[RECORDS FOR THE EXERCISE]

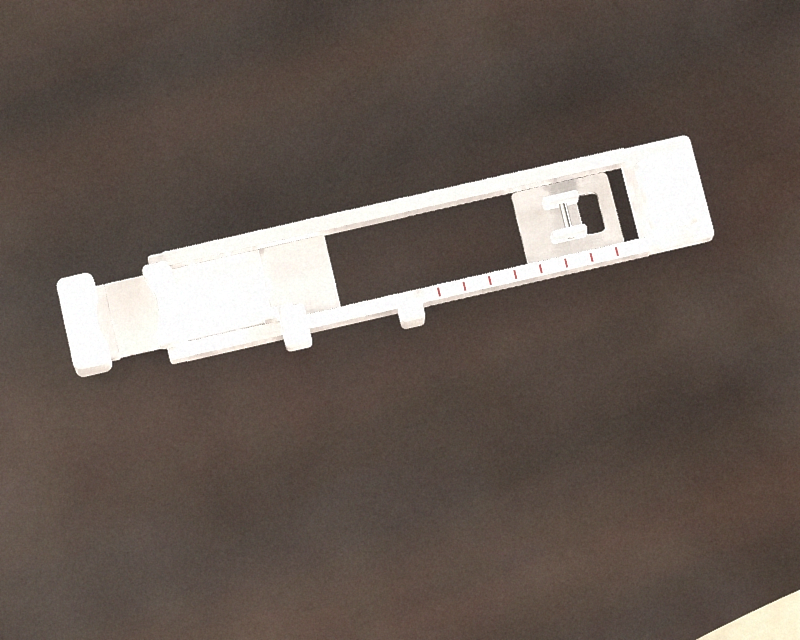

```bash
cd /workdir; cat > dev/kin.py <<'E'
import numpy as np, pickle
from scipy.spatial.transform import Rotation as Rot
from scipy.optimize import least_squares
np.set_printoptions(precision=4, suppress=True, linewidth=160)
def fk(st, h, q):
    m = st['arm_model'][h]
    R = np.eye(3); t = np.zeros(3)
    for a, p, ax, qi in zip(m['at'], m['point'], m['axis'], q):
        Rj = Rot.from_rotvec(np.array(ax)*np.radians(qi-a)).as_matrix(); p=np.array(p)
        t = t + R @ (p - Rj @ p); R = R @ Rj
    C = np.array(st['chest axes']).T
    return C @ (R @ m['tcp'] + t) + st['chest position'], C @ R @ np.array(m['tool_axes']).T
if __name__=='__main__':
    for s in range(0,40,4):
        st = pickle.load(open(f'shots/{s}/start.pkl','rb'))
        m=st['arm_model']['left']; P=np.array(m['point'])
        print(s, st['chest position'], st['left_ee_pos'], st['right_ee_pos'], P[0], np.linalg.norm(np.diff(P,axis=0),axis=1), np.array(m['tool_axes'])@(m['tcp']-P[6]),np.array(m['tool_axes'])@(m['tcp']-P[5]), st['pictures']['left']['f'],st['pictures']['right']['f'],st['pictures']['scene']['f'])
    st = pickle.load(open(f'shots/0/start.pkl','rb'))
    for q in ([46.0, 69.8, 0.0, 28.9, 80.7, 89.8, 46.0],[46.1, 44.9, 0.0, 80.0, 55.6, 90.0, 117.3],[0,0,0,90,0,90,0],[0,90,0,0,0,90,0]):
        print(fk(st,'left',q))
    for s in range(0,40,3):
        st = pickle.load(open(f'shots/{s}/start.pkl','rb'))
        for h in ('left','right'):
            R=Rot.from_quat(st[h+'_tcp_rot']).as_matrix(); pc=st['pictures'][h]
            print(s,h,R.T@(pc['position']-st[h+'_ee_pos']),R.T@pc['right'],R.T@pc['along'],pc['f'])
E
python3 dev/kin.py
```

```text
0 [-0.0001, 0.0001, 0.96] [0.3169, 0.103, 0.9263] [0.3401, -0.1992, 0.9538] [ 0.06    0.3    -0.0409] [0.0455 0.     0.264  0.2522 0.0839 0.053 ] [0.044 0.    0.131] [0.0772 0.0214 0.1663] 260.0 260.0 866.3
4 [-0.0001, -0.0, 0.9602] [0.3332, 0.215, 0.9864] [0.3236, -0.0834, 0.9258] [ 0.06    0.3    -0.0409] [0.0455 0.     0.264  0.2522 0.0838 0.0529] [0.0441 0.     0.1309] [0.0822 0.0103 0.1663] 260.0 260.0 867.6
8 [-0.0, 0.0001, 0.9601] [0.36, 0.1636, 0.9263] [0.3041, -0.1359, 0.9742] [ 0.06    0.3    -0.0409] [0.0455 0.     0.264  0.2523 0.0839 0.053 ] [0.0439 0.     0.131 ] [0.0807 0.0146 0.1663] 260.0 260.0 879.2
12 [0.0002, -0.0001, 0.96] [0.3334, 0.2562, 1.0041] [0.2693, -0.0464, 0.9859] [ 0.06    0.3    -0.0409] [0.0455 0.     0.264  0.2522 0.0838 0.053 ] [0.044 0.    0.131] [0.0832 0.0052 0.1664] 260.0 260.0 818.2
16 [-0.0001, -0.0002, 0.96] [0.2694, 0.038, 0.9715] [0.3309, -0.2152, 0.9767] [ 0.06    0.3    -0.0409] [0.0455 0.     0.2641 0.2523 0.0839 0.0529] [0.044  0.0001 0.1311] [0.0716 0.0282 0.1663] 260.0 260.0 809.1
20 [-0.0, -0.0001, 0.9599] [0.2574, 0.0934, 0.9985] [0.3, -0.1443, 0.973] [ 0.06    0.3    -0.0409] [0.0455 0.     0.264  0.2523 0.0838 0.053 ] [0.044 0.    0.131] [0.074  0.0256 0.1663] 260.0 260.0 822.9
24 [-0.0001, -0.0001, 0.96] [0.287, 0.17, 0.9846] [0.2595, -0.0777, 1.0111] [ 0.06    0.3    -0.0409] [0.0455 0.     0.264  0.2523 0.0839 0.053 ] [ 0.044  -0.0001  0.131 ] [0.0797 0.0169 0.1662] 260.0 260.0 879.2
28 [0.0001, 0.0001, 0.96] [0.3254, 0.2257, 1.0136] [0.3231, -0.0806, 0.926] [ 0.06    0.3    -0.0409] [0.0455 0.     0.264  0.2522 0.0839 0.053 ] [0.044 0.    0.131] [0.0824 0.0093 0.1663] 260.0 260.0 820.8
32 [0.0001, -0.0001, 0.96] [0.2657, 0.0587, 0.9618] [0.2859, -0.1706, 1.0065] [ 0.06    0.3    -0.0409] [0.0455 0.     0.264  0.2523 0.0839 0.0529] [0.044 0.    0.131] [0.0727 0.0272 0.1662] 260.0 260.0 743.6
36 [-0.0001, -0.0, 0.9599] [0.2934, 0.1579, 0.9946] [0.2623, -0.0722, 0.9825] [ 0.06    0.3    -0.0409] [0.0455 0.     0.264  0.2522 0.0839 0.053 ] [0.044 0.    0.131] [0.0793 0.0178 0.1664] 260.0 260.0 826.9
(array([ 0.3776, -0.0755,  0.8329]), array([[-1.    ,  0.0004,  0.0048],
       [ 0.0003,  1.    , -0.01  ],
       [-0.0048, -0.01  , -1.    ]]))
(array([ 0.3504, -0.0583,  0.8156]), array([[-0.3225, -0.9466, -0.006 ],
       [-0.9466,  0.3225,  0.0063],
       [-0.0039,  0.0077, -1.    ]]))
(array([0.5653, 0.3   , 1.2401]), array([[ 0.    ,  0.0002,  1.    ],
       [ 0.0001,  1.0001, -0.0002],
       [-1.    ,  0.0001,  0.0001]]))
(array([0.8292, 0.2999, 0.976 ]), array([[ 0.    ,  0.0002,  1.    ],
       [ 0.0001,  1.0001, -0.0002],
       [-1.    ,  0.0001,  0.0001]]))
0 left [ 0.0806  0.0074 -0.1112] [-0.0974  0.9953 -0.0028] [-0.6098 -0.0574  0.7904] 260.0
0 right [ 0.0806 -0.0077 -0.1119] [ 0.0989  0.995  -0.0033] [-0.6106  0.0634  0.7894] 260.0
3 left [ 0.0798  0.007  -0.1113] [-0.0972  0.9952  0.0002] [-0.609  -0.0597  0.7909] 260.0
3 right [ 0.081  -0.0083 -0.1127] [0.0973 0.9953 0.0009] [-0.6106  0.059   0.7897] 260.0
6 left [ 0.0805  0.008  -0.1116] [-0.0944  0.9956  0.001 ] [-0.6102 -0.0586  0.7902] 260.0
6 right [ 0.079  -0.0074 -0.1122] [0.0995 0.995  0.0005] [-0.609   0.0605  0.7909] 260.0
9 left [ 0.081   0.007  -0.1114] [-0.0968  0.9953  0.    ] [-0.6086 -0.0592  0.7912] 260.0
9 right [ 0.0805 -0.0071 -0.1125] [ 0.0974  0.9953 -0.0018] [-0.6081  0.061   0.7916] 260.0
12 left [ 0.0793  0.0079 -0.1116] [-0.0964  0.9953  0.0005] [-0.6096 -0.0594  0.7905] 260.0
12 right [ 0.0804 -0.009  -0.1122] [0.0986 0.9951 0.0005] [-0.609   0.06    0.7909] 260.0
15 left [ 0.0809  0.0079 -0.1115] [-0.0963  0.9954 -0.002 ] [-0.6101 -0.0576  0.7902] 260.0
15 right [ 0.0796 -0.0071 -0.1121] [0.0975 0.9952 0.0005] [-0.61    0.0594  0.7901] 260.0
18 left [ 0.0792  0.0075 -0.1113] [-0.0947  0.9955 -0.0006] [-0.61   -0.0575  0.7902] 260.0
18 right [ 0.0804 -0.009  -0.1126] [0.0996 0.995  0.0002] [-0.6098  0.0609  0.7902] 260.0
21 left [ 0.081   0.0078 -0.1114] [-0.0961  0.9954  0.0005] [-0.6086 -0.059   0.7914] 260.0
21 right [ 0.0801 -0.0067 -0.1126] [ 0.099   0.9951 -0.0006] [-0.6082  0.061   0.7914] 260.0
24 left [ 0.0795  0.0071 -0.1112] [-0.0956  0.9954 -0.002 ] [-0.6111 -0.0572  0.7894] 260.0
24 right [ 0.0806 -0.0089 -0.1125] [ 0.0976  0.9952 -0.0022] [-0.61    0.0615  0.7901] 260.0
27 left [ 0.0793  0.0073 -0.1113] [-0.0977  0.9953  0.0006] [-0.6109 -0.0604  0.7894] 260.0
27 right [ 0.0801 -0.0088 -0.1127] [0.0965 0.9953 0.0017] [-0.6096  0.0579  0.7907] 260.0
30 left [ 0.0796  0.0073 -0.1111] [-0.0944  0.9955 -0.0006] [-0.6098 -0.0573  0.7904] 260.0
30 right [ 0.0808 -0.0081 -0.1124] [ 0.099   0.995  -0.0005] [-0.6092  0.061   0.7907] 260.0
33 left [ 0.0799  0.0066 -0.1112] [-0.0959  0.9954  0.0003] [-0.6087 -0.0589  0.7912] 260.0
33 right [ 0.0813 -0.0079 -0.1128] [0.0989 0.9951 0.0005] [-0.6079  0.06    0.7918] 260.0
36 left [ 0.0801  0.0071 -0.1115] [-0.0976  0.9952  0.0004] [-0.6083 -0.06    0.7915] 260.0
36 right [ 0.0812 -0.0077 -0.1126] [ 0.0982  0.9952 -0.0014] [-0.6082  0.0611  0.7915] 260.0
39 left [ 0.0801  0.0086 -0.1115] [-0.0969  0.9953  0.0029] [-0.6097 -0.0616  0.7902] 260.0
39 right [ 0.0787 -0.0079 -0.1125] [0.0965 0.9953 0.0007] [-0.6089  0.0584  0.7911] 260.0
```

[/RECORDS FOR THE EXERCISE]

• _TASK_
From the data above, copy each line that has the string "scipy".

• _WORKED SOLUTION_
from scipy.spatial.transform import Rotation as Rot
from scipy.optimize import least_squares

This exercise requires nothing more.